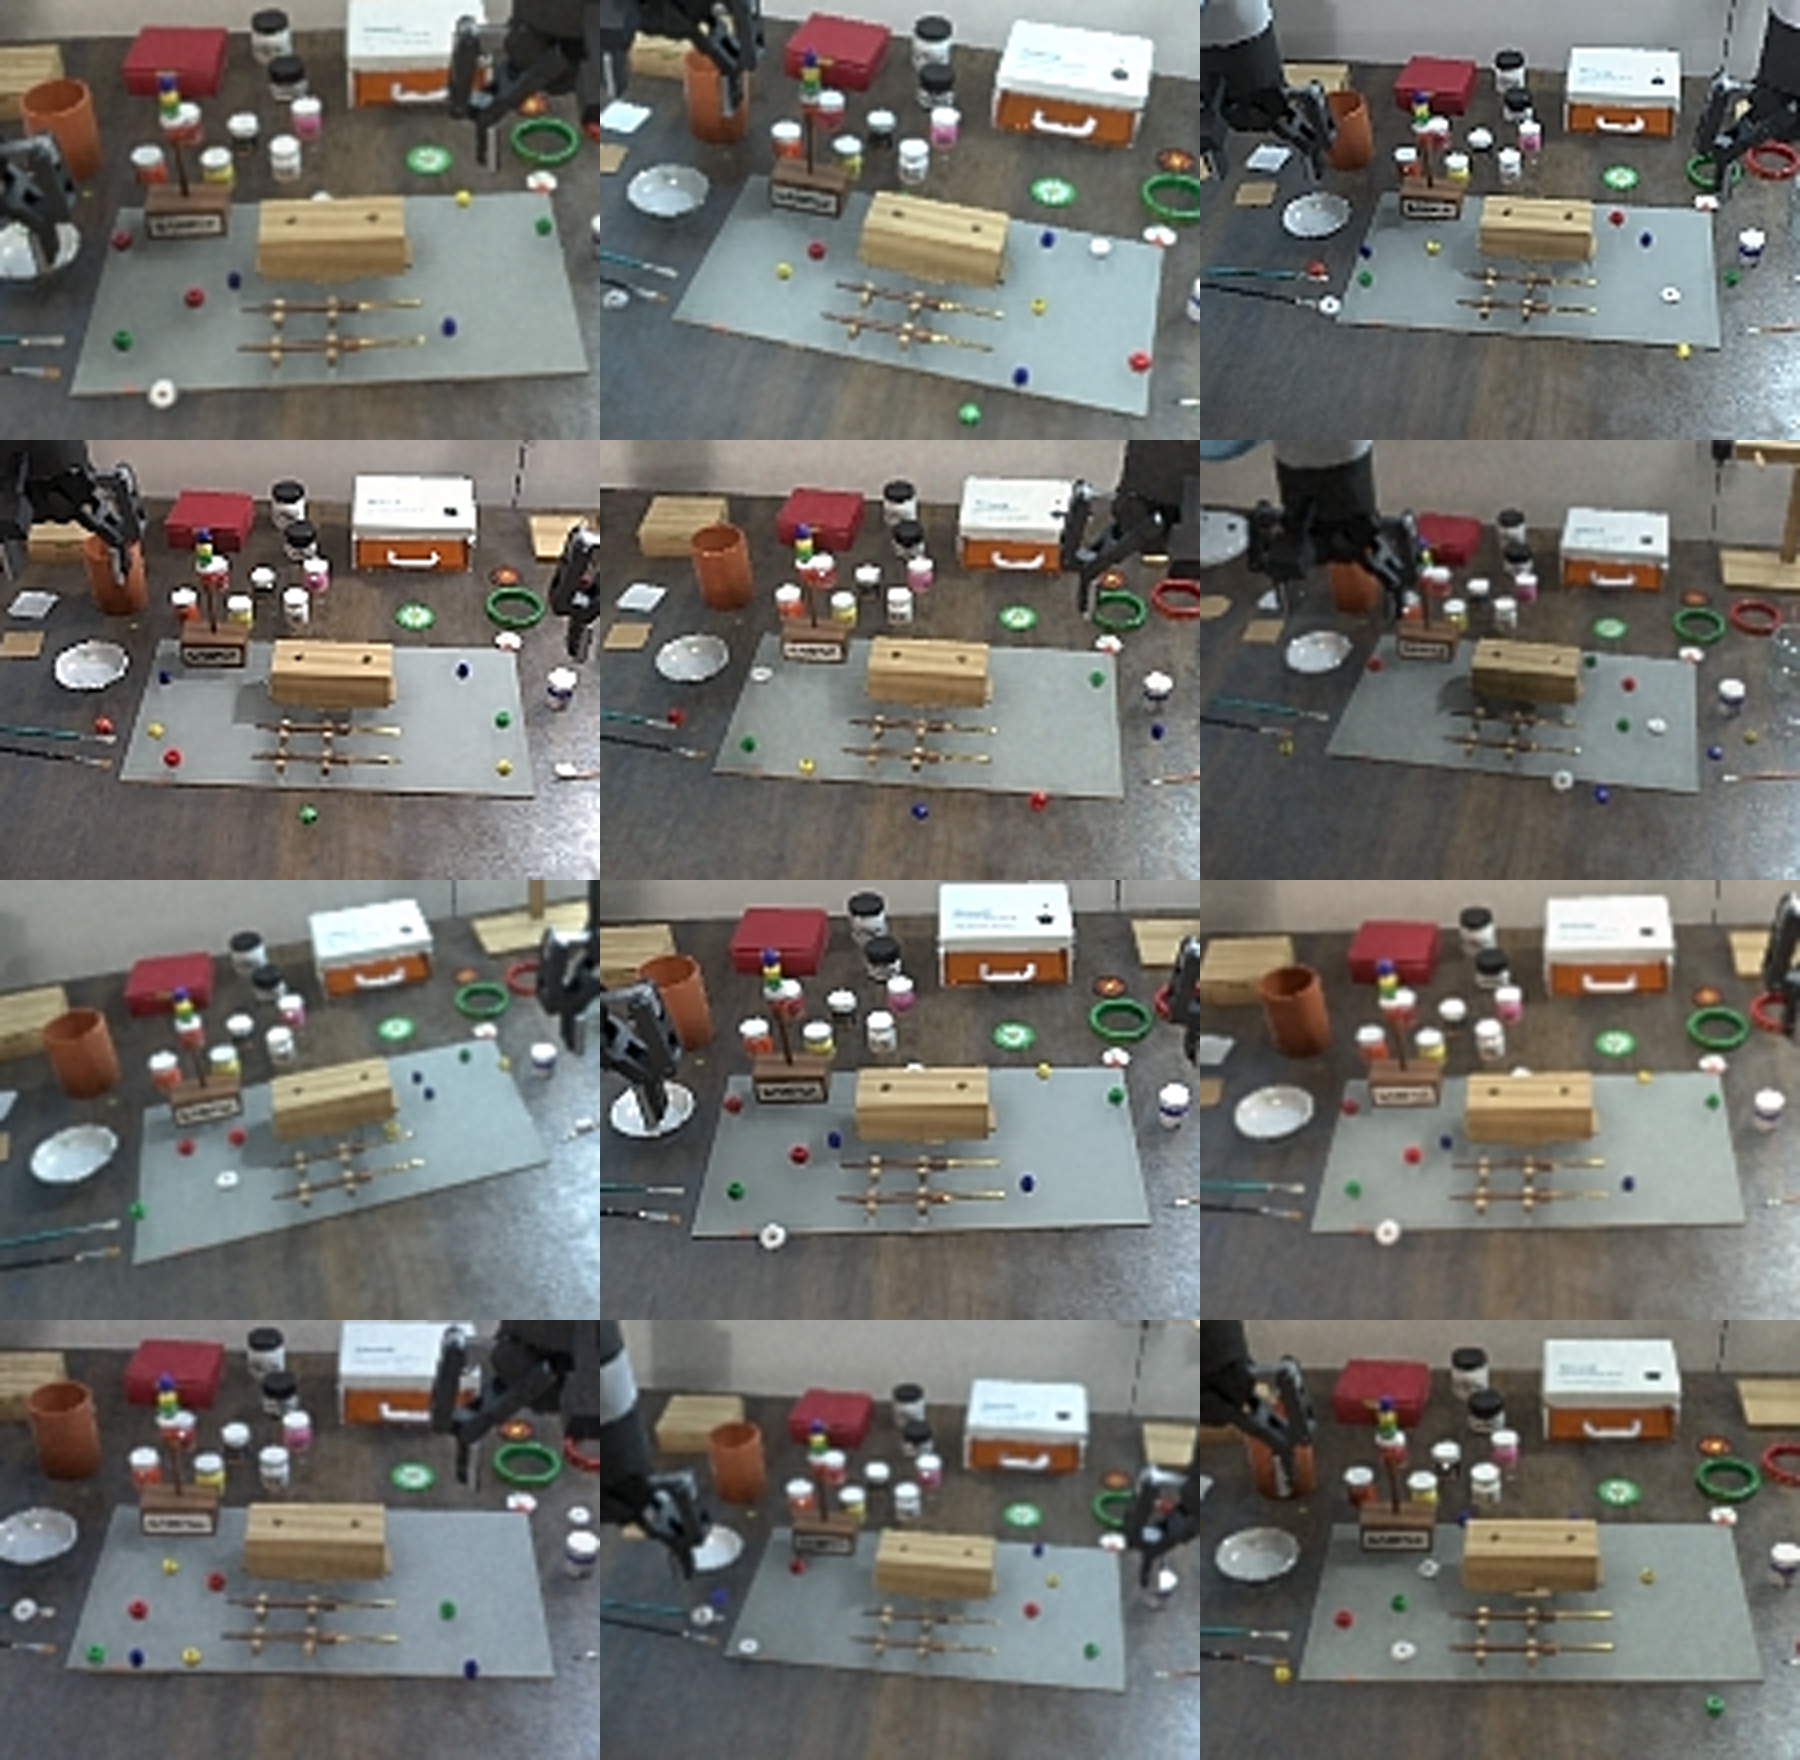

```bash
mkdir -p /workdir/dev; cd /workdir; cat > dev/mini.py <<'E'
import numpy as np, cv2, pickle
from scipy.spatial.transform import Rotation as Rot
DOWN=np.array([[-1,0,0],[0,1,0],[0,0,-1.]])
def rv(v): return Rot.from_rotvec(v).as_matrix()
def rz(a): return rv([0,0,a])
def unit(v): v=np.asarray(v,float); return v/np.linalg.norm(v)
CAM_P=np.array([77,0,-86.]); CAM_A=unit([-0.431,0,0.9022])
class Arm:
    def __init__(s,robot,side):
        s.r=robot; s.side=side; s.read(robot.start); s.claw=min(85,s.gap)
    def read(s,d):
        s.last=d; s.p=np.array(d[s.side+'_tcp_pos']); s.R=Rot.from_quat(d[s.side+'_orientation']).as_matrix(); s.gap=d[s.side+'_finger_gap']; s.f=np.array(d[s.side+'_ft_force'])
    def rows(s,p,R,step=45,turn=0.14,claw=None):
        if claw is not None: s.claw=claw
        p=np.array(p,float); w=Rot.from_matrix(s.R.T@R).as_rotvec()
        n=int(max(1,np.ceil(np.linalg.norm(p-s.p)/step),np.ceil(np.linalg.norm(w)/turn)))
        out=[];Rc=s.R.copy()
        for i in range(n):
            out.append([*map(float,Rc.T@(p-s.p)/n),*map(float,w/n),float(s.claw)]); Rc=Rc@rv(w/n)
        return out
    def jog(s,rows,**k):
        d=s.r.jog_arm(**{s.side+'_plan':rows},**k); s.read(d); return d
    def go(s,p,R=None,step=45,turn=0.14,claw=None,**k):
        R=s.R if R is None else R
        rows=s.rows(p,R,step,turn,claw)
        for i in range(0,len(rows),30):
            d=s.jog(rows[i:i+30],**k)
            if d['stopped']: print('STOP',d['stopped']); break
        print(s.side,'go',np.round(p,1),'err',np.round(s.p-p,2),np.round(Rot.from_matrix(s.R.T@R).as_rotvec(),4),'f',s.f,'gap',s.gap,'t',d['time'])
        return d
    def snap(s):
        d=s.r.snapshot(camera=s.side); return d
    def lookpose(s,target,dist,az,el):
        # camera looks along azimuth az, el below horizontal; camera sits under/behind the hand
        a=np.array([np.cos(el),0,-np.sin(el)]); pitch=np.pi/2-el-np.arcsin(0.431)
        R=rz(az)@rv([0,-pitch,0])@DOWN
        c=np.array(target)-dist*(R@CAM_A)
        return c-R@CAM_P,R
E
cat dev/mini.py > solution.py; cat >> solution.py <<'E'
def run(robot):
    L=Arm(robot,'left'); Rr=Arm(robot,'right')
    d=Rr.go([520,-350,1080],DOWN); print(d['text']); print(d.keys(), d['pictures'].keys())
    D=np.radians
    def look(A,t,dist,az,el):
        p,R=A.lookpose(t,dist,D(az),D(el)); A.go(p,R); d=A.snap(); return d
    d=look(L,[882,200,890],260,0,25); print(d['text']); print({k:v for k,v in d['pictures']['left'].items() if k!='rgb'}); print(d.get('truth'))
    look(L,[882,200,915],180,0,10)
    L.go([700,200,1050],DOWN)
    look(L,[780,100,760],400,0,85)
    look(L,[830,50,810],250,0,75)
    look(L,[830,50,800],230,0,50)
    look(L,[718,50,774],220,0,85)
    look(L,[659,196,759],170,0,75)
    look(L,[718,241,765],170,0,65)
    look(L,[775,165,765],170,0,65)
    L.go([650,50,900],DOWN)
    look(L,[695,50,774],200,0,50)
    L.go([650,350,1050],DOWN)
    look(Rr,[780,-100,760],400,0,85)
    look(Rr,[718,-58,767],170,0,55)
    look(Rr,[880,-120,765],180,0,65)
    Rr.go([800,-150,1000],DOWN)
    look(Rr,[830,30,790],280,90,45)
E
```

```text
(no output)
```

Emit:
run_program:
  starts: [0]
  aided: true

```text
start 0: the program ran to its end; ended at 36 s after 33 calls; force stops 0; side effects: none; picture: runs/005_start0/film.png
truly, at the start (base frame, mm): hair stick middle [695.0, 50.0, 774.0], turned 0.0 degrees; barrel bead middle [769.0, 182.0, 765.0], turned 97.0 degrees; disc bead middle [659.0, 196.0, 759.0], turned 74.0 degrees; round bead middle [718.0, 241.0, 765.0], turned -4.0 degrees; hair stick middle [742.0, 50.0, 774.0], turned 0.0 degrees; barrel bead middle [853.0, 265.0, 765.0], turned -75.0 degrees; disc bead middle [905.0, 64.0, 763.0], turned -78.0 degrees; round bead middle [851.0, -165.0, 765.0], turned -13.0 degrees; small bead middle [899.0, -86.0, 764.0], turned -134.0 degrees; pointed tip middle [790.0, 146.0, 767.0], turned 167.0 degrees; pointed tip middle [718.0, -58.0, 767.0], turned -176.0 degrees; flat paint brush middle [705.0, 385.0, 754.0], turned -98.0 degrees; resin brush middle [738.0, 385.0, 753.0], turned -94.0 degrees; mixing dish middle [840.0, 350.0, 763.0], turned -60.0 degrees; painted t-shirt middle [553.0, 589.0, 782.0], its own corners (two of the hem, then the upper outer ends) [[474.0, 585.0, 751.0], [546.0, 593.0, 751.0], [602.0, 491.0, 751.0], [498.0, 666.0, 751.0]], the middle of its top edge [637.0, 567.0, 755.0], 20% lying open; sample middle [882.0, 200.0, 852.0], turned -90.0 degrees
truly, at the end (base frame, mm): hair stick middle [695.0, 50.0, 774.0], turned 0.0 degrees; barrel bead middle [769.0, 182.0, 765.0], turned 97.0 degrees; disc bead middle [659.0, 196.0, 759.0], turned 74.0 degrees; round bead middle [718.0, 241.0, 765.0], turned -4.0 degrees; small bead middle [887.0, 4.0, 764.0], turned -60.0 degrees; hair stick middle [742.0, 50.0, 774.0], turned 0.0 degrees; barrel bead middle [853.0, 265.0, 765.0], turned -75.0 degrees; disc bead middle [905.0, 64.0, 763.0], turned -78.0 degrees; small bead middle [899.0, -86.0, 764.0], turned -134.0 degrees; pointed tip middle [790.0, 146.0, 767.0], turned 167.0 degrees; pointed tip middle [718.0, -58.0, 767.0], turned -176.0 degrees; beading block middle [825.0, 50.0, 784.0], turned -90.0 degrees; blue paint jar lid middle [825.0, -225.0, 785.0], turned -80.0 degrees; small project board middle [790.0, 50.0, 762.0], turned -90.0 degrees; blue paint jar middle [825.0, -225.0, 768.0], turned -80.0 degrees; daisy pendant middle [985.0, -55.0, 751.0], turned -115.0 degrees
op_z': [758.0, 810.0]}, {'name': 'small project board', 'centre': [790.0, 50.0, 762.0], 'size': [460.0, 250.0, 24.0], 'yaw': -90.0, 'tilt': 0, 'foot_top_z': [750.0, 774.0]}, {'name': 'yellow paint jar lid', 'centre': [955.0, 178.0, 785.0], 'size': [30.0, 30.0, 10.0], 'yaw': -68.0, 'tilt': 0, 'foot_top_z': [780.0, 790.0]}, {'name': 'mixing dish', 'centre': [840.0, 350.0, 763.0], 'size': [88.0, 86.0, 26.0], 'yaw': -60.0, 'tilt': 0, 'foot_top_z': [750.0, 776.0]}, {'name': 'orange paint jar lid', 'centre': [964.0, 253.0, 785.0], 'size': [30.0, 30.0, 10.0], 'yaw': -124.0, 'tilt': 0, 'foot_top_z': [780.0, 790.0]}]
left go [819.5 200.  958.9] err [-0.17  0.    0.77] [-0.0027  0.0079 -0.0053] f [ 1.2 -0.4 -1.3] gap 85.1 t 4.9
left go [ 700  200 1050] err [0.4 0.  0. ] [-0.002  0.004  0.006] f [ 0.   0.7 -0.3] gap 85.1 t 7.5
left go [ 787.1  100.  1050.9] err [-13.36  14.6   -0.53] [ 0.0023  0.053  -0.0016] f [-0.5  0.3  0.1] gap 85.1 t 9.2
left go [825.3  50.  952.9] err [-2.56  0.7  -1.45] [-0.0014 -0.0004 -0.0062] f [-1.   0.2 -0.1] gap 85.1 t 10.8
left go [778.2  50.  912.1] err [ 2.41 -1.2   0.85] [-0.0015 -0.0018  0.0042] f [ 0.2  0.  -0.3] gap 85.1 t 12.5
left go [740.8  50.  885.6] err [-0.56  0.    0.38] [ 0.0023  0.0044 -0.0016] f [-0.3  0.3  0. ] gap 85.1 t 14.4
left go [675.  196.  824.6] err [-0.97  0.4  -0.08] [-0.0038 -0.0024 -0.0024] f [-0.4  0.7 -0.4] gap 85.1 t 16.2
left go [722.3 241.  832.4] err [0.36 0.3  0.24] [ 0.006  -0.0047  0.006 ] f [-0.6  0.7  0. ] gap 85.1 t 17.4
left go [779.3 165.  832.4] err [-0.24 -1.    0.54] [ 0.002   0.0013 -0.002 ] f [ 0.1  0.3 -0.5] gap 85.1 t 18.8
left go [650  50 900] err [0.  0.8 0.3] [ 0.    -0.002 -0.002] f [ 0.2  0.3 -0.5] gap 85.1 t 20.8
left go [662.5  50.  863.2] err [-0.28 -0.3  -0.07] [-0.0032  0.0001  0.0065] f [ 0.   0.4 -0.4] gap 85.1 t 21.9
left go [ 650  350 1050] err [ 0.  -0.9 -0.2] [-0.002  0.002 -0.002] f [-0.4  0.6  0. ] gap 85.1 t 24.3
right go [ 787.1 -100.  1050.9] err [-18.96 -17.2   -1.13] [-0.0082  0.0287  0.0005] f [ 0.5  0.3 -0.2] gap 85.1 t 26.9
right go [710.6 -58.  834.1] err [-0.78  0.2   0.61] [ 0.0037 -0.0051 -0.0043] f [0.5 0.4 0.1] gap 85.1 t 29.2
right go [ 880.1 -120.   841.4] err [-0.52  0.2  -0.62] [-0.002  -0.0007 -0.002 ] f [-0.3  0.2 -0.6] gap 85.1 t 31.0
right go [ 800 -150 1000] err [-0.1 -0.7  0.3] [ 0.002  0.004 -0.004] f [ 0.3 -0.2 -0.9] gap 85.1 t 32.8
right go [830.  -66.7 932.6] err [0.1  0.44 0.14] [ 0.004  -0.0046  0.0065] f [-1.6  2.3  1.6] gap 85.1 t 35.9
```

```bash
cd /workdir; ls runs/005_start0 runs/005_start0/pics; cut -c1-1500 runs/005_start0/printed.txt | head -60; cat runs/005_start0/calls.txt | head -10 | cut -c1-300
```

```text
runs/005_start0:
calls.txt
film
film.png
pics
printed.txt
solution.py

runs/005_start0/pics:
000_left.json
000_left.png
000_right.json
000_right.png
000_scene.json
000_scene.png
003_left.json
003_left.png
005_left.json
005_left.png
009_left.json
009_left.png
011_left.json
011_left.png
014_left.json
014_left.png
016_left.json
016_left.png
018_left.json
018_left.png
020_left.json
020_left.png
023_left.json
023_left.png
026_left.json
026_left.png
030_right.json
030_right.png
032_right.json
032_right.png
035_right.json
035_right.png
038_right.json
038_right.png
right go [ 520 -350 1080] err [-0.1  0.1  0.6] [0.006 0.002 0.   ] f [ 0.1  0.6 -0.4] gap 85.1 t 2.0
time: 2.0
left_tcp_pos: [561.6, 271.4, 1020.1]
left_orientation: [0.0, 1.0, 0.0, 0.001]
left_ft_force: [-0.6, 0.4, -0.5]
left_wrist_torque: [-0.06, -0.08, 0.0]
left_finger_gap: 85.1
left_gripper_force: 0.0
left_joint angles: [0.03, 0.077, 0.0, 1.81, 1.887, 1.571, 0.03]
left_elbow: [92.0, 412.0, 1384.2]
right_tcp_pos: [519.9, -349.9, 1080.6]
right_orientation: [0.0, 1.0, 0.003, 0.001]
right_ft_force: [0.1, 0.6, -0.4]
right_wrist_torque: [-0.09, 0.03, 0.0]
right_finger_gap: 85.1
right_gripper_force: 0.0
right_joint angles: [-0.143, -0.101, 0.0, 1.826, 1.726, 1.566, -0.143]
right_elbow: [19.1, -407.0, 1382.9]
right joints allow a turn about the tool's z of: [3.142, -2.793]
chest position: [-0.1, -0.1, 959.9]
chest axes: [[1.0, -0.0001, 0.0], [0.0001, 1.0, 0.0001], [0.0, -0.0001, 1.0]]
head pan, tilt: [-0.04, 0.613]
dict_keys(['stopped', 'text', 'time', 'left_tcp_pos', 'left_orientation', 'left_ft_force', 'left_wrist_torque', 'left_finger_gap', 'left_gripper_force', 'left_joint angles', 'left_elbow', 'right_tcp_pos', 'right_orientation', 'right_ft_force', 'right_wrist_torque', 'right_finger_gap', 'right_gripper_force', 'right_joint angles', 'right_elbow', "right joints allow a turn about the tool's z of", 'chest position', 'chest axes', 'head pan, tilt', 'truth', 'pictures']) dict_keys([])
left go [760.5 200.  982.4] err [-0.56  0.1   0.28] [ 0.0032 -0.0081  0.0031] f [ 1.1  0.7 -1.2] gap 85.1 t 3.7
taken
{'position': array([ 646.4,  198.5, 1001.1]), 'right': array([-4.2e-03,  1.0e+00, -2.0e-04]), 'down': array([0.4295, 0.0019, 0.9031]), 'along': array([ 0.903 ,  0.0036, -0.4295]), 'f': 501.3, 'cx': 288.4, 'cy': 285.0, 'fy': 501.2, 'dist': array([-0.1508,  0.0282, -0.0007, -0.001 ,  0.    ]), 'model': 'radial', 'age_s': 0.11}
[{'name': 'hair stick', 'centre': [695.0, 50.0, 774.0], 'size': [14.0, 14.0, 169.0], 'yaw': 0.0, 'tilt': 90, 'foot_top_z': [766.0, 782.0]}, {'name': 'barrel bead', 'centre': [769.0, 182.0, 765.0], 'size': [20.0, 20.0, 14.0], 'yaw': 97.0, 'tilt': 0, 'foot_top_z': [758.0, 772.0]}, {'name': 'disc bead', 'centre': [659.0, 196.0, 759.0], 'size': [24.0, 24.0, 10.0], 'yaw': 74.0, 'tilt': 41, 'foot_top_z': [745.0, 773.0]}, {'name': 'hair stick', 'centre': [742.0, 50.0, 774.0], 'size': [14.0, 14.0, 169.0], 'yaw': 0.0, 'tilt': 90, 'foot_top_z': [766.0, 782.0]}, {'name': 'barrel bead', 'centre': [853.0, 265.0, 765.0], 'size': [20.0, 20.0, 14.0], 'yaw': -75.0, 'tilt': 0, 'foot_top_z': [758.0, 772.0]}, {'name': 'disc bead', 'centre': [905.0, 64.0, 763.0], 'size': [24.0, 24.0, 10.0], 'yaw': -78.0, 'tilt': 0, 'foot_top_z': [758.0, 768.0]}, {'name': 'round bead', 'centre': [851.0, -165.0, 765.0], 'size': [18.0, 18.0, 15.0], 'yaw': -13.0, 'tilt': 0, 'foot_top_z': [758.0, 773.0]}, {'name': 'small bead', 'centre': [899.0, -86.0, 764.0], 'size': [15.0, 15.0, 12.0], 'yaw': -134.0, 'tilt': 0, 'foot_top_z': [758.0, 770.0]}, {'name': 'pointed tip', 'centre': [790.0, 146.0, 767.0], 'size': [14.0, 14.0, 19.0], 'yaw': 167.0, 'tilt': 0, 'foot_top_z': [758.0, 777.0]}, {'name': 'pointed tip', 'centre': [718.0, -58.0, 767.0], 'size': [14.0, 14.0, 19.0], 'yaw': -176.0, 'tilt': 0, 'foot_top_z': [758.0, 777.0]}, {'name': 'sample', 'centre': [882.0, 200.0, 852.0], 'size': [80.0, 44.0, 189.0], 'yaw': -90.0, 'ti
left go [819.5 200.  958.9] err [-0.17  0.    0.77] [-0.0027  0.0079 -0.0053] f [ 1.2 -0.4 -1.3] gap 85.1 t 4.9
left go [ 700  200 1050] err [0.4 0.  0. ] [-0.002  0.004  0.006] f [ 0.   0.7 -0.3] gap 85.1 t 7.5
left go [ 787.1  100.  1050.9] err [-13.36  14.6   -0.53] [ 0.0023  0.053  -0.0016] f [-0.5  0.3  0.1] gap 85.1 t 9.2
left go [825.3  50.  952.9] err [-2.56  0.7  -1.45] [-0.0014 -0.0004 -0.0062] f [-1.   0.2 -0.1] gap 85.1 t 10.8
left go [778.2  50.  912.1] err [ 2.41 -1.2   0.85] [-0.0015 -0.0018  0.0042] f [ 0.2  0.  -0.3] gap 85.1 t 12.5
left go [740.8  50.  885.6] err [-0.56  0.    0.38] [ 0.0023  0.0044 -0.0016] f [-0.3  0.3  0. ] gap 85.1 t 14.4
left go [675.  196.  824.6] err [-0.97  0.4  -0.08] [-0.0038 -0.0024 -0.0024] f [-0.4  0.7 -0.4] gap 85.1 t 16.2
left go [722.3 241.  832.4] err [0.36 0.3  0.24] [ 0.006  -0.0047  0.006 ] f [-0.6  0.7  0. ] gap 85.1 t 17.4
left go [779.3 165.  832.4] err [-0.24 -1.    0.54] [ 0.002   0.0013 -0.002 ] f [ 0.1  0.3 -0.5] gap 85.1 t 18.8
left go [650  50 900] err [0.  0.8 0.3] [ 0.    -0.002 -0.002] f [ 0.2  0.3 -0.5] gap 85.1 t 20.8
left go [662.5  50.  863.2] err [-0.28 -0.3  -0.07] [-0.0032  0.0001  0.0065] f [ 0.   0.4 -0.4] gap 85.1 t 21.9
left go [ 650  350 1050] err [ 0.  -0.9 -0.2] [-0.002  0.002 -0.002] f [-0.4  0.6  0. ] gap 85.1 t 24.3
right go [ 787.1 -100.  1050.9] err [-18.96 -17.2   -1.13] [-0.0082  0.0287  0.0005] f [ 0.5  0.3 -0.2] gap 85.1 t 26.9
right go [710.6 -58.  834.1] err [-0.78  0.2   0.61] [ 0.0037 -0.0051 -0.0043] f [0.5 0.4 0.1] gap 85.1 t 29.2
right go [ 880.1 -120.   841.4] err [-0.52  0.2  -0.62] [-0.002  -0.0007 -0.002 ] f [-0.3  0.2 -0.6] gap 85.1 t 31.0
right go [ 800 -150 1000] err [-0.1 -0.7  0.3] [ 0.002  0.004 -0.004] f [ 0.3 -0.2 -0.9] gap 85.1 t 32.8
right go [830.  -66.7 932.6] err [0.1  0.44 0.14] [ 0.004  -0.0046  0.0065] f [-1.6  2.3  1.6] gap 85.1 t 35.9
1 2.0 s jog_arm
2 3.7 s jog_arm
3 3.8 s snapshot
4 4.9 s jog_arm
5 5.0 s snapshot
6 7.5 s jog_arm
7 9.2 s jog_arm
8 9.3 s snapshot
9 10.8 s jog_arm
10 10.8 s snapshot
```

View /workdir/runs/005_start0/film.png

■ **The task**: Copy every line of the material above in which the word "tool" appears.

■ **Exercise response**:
right joints allow a turn about the tool's z of: [3.142, -2.793]
dict_keys(['stopped', 'text', 'time', 'left_tcp_pos', 'left_orientation', 'left_ft_force', 'left_wrist_torque', 'left_finger_gap', 'left_gripper_force', 'left_joint angles', 'left_elbow', 'right_tcp_pos', 'right_orientation', 'right_ft_force', 'right_wrist_torque', 'right_finger_gap', 'right_gripper_force', 'right_joint angles', 'right_elbow', "right joints allow a turn about the tool's z of", 'chest position', 'chest axes', 'head pan, tilt', 'truth', 'pictures']) dict_keys([])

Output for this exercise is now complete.